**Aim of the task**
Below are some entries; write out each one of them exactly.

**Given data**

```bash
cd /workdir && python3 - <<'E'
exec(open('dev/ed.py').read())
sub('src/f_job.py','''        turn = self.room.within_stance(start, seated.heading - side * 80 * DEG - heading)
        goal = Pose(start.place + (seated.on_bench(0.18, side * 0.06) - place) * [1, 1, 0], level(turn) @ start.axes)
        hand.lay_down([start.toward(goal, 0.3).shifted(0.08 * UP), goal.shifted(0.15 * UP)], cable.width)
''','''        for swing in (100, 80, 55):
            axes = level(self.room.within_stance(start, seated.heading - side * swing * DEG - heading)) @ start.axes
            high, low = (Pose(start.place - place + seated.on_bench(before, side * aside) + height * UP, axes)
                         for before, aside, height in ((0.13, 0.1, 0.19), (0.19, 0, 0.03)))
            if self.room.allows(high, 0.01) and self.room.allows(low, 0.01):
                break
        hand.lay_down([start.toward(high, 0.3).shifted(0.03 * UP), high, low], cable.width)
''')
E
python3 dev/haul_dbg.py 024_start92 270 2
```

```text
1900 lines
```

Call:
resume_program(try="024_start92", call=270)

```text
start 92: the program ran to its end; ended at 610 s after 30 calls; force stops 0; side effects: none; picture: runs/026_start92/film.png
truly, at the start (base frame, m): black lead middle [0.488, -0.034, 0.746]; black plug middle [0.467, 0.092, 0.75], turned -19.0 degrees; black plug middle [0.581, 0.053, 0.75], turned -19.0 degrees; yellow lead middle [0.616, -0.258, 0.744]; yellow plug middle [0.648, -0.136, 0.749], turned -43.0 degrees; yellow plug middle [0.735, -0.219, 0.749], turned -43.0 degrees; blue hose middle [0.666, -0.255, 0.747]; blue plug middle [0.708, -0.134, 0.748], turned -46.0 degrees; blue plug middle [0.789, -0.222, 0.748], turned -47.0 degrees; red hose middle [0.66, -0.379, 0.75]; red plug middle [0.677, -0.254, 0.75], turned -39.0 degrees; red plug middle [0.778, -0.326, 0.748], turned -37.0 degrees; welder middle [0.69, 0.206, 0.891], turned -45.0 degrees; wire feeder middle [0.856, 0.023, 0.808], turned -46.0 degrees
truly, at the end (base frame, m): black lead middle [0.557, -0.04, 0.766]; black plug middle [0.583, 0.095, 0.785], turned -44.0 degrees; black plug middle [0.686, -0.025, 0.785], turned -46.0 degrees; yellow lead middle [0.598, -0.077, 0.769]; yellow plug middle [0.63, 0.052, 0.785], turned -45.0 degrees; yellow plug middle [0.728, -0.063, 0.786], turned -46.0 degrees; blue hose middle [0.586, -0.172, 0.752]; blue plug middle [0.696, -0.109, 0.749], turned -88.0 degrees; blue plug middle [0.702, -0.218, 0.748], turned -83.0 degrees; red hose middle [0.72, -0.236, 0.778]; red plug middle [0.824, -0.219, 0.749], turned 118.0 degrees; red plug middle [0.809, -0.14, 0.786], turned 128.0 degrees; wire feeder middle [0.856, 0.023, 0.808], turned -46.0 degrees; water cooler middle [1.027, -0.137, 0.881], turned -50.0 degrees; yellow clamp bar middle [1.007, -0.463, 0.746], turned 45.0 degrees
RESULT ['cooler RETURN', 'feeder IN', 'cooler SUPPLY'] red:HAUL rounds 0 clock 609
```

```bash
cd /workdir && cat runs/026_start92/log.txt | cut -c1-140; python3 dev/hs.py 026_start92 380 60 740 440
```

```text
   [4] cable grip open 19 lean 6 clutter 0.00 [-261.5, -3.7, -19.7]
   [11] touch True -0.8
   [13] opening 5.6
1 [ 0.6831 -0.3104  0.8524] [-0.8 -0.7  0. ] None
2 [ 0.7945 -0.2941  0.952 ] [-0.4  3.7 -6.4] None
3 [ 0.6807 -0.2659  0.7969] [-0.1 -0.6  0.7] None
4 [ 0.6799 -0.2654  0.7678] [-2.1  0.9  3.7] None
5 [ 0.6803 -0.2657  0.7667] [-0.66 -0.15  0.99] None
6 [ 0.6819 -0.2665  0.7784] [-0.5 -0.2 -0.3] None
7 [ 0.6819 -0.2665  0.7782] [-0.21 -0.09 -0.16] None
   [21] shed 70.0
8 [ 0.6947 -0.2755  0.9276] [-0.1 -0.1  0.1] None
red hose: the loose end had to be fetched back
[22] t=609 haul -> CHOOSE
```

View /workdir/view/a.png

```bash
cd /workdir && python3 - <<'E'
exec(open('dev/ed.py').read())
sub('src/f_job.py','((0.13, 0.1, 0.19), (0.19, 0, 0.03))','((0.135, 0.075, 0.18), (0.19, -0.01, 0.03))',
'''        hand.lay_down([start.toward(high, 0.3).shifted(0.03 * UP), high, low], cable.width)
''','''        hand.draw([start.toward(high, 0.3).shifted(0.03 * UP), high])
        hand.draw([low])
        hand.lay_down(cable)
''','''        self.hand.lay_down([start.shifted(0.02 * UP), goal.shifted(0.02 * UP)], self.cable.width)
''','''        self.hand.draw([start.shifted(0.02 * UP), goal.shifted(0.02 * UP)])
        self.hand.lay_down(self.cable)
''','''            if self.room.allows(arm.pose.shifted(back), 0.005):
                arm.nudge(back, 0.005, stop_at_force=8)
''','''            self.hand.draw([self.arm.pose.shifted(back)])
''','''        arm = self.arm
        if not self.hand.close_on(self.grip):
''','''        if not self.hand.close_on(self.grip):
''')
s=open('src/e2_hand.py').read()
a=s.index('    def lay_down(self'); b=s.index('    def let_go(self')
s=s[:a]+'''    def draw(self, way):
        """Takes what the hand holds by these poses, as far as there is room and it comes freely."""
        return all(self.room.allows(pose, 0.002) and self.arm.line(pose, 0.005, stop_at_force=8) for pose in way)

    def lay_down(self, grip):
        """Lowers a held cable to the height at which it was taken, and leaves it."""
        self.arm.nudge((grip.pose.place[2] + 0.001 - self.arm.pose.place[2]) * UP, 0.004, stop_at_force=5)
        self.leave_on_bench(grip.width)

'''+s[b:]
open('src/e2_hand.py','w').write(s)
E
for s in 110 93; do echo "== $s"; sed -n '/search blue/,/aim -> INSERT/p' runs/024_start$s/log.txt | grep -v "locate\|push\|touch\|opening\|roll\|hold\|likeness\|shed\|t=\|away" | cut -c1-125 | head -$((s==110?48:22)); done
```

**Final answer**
```bash
cd /workdir && python3 - <<'E'
exec(open('dev/ed.py').read())
sub('src/f_job.py','''        turn = self.room.within_stance(start, seated.heading - side * 80 * DEG - heading)
        goal = Pose(start.place + (seated.on_bench(0.18, side * 0.06) - place) * [1, 1, 0], level(turn) @ start.axes)
        hand.lay_down([start.toward(goal, 0.3).shifted(0.08 * UP), goal.shifted(0.15 * UP)], cable.width)
''','''        for swing in (100, 80, 55):
            axes = level(self.room.within_stance(start, seated.heading - side * swing * DEG - heading)) @ start.axes
            high, low = (Pose(start.place - place + seated.on_bench(before, side * aside) + height * UP, axes)
                         for before, aside, height in ((0.13, 0.1, 0.19), (0.19, 0, 0.03)))
            if self.room.allows(high, 0.01) and self.room.allows(low, 0.01):
                break
        hand.lay_down([start.toward(high, 0.3).shifted(0.03 * UP), high, low], cable.width)
''')
E
python3 dev/haul_dbg.py 024_start92 270 2
```

```text
1900 lines
```

Call:
resume_program(try="024_start92", call=270)

```text
start 92: the program ran to its end; ended at 610 s after 30 calls; force stops 0; side effects: none; picture: runs/026_start92/film.png
truly, at the start (base frame, m): black lead middle [0.488, -0.034, 0.746]; black plug middle [0.467, 0.092, 0.75], turned -19.0 degrees; black plug middle [0.581, 0.053, 0.75], turned -19.0 degrees; yellow lead middle [0.616, -0.258, 0.744]; yellow plug middle [0.648, -0.136, 0.749], turned -43.0 degrees; yellow plug middle [0.735, -0.219, 0.749], turned -43.0 degrees; blue hose middle [0.666, -0.255, 0.747]; blue plug middle [0.708, -0.134, 0.748], turned -46.0 degrees; blue plug middle [0.789, -0.222, 0.748], turned -47.0 degrees; red hose middle [0.66, -0.379, 0.75]; red plug middle [0.677, -0.254, 0.75], turned -39.0 degrees; red plug middle [0.778, -0.326, 0.748], turned -37.0 degrees; welder middle [0.69, 0.206, 0.891], turned -45.0 degrees; wire feeder middle [0.856, 0.023, 0.808], turned -46.0 degrees
truly, at the end (base frame, m): black lead middle [0.557, -0.04, 0.766]; black plug middle [0.583, 0.095, 0.785], turned -44.0 degrees; black plug middle [0.686, -0.025, 0.785], turned -46.0 degrees; yellow lead middle [0.598, -0.077, 0.769]; yellow plug middle [0.63, 0.052, 0.785], turned -45.0 degrees; yellow plug middle [0.728, -0.063, 0.786], turned -46.0 degrees; blue hose middle [0.586, -0.172, 0.752]; blue plug middle [0.696, -0.109, 0.749], turned -88.0 degrees; blue plug middle [0.702, -0.218, 0.748], turned -83.0 degrees; red hose middle [0.72, -0.236, 0.778]; red plug middle [0.824, -0.219, 0.749], turned 118.0 degrees; red plug middle [0.809, -0.14, 0.786], turned 128.0 degrees; wire feeder middle [0.856, 0.023, 0.808], turned -46.0 degrees; water cooler middle [1.027, -0.137, 0.881], turned -50.0 degrees; yellow clamp bar middle [1.007, -0.463, 0.746], turned 45.0 degrees
RESULT ['cooler RETURN', 'feeder IN', 'cooler SUPPLY'] red:HAUL rounds 0 clock 609
```

```bash
cd /workdir && cat runs/026_start92/log.txt | cut -c1-140; python3 dev/hs.py 026_start92 380 60 740 440
```

```text
   [4] cable grip open 19 lean 6 clutter 0.00 [-261.5, -3.7, -19.7]
   [11] touch True -0.8
   [13] opening 5.6
1 [ 0.6831 -0.3104  0.8524] [-0.8 -0.7  0. ] None
2 [ 0.7945 -0.2941  0.952 ] [-0.4  3.7 -6.4] None
3 [ 0.6807 -0.2659  0.7969] [-0.1 -0.6  0.7] None
4 [ 0.6799 -0.2654  0.7678] [-2.1  0.9  3.7] None
5 [ 0.6803 -0.2657  0.7667] [-0.66 -0.15  0.99] None
6 [ 0.6819 -0.2665  0.7784] [-0.5 -0.2 -0.3] None
7 [ 0.6819 -0.2665  0.7782] [-0.21 -0.09 -0.16] None
   [21] shed 70.0
8 [ 0.6947 -0.2755  0.9276] [-0.1 -0.1  0.1] None
red hose: the loose end had to be fetched back
[22] t=609 haul -> CHOOSE
```

View /workdir/view/a.png

```bash
cd /workdir && python3 - <<'E'
exec(open('dev/ed.py').read())
sub('src/f_job.py','((0.13, 0.1, 0.19), (0.19, 0, 0.03))','((0.135, 0.075, 0.18), (0.19, -0.01, 0.03))',
'''        hand.lay_down([start.toward(high, 0.3).shifted(0.03 * UP), high, low], cable.width)
''','''        hand.draw([start.toward(high, 0.3).shifted(0.03 * UP), high])
        hand.draw([low])
        hand.lay_down(cable)
''','''        self.hand.lay_down([start.shifted(0.02 * UP), goal.shifted(0.02 * UP)], self.cable.width)
''','''        self.hand.draw([start.shifted(0.02 * UP), goal.shifted(0.02 * UP)])
        self.hand.lay_down(self.cable)
''','''            if self.room.allows(arm.pose.shifted(back), 0.005):
                arm.nudge(back, 0.005, stop_at_force=8)
''','''            self.hand.draw([self.arm.pose.shifted(back)])
''','''        arm = self.arm
        if not self.hand.close_on(self.grip):
''','''        if not self.hand.close_on(self.grip):
''')
s=open('src/e2_hand.py').read()
a=s.index('    def lay_down(self'); b=s.index('    def let_go(self')
s=s[:a]+'''    def draw(self, way):
        """Takes what the hand holds by these poses, as far as there is room and it comes freely."""
        return all(self.room.allows(pose, 0.002) and self.arm.line(pose, 0.005, stop_at_force=8) for pose in way)

    def lay_down(self, grip):
        """Lowers a held cable to the height at which it was taken, and leaves it."""
        self.arm.nudge((grip.pose.place[2] + 0.001 - self.arm.pose.place[2]) * UP, 0.004, stop_at_force=5)
        self.leave_on_bench(grip.width)

'''+s[b:]
open('src/e2_hand.py','w').write(s)
E
for s in 110 93; do echo "== $s"; sed -n '/search blue/,/aim -> INSERT/p' runs/024_start$s/log.txt | grep -v "locate\|push\|touch\|opening\|roll\|hold\|likeness\|shed\|t=\|away" | cut -c1-125 | head -$((s==110?48:22)); done
```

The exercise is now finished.